A new program pledges up to $20,000 to South Dakota long-term care facilities that want to enhance infection prevention at a time when other COVID-era support is waning.

Nursing home infection control became a more significantly part of daily activities as facilities worked around the clock to institute measures to combat the spread of COVID-19 and in the wake of final federal guidance on the infection preventionist position.

In July 2022, the Center for Medicare and Medicaid Services said that nursing homes needed an infection preventionist with “specialized training onsite at least part-time to effectively oversee the facility’s infection prevention and control program.”  At the time, McKnights reported that an IP needs time to “properly assess, develop, implement, monitor, and manage the infection prevention and control plan for the facility, address training requirements, and participate in required quality committees.”

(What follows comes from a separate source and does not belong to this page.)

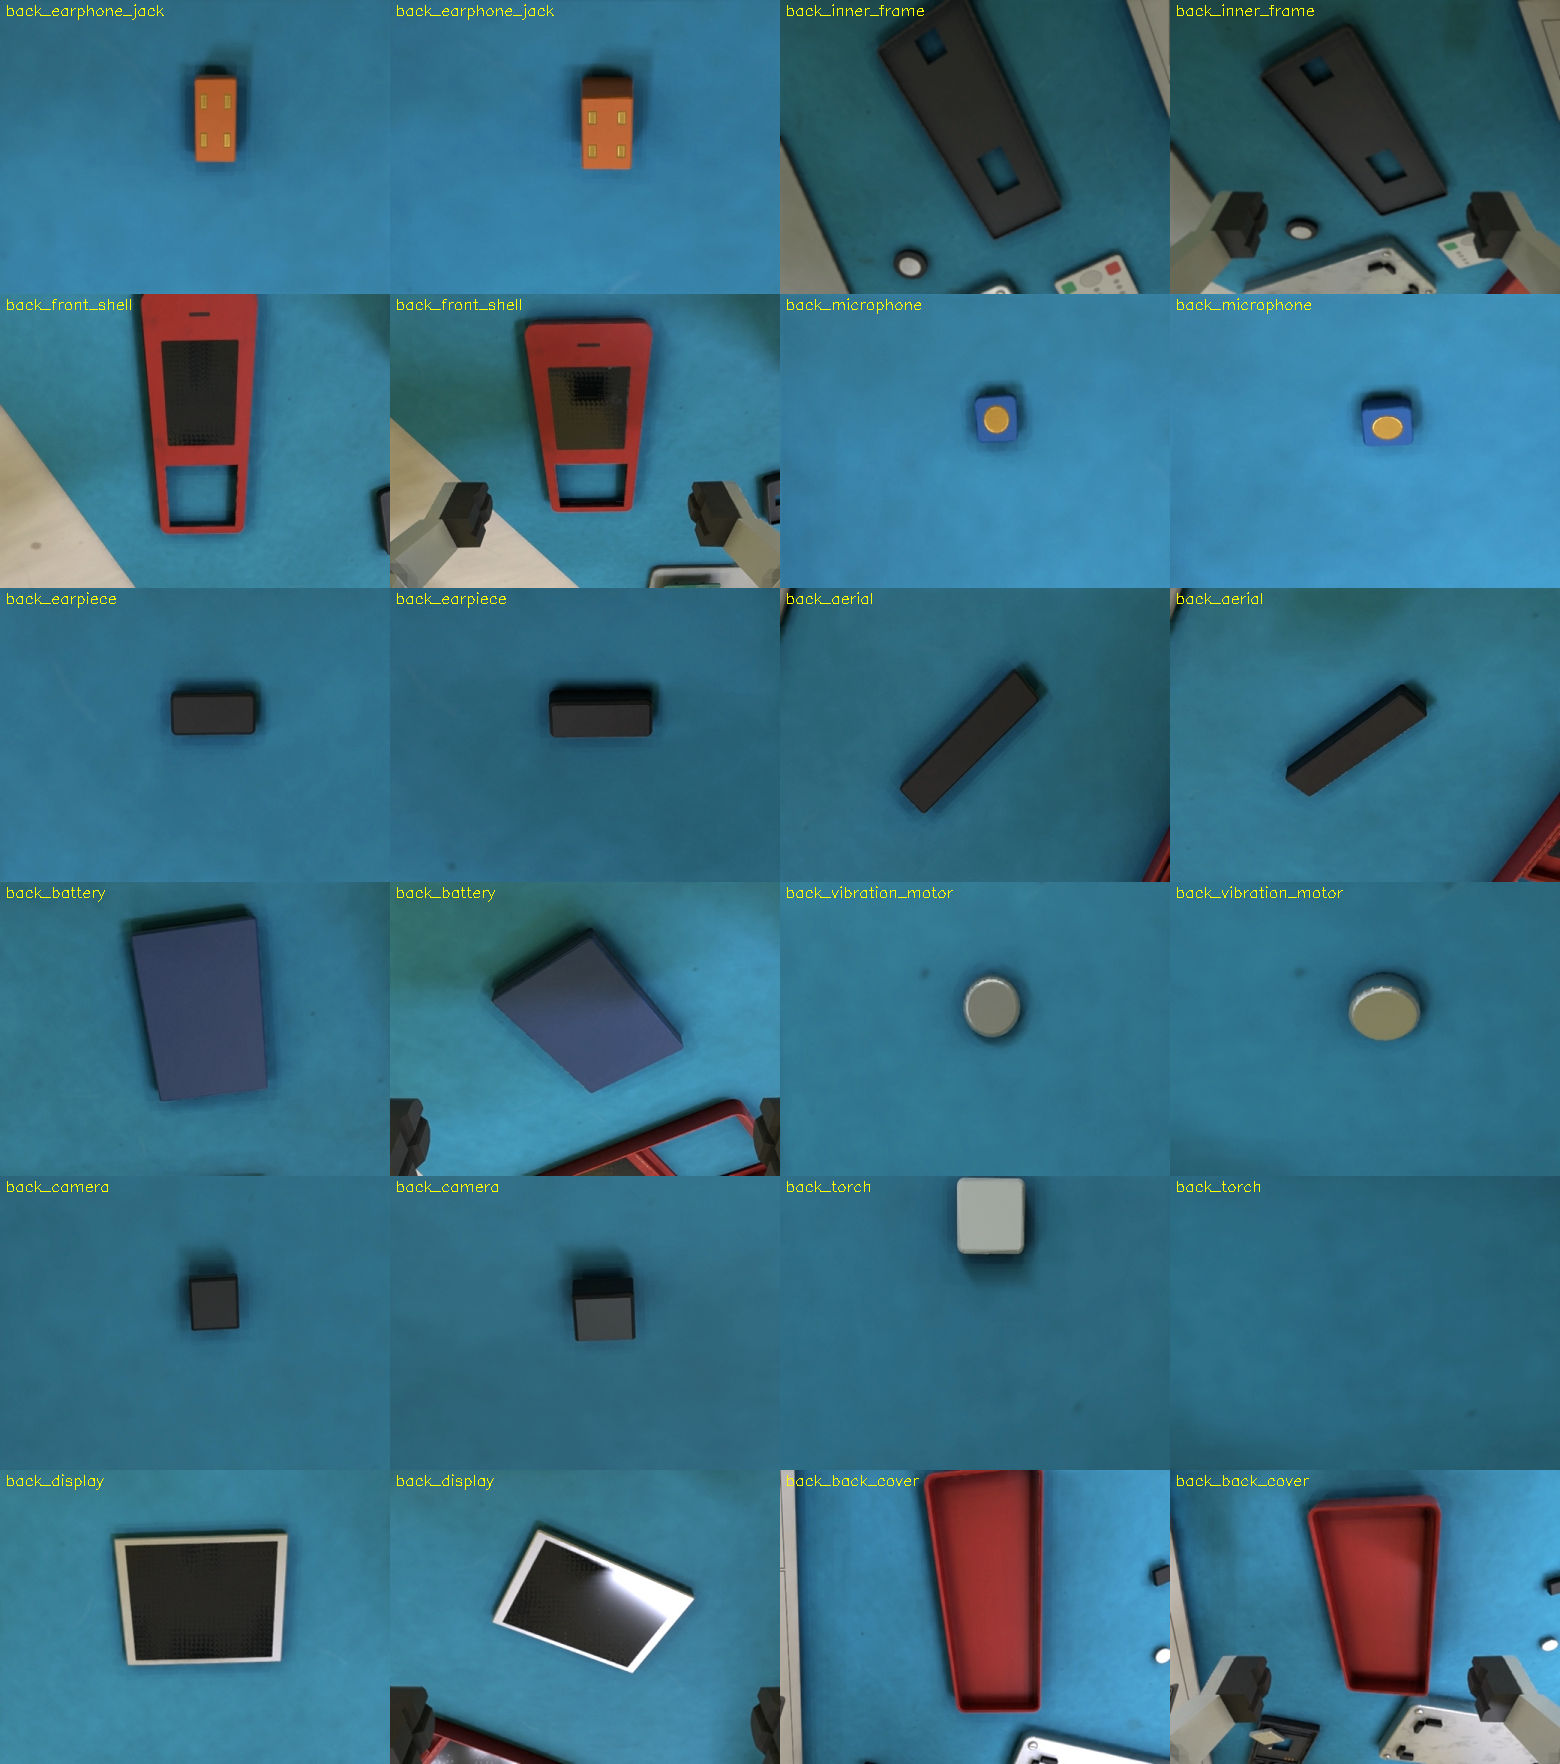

South Dakota’s health department has said its new grants could help improve those programs or help recruit the people needed to fill them.

Those requirements, though, are daunting when rule meets reality. That’s especially true given that CMS did not require facilities to hire a full-time employee infection preventionist. Instead, many facilities, especially small- to medium-sized buildings, still need their IP to take care of other responsibilities.

“The infection preventionist rarely has the time to dedicate towards IPC responsibilities as they are often pulled to work the medical cart or fill in the gaps with nursing shortages,” Buffy Lloyd-Krejci, PhD, an expert in infection prevention and control in nursing homes, told McKnights last week. “We must begin to prioritize the full-time infection preventionist role if we ever hope to decrease the harms and deaths associated with infections within this vulnerable population.” 

The vice president for Nursing and Clinical Services at Good Samaritan Society, which operates more than a dozen long-term care facilities in South Dakota, said the funds will be useful when it comes to managing infection control and prevention.

“While we face staffing challenges in nearly every community, finding qualified caregivers, including infection preventionists, is even more difficult in rural areas,” Rochelle Rindels said in a statement Thursday. “Many of our IPs are licensed nurses that we have grown and advanced into the IP role. Often times, when this position is open at one of our locations, the duties and program management falls to the Director of Nursing, which can lead to increased burnout.”

The South Dakota Department of Health’s announcement of the grant programs said the funds are intended to incentivize recruitment and retention. The department is using $2.5 million from the CDC’s Epidemiology and Laboratory Capacity Cooperative Agreement to fund the grants.

Still, at least one provider advocate said that the state’s suggestion that grants be used for salaries or upgrading part-time workers to full time falls flat. 

“This funding is a one-time award,” said Tammy Hatting, chief operating officer for the South Dakota Association of Healthcare Organizations. “It would not be feasible to use the funding for an extra [full-time employee] or salary boost since it would be impossible to apply one-time funding to ongoing expenses.”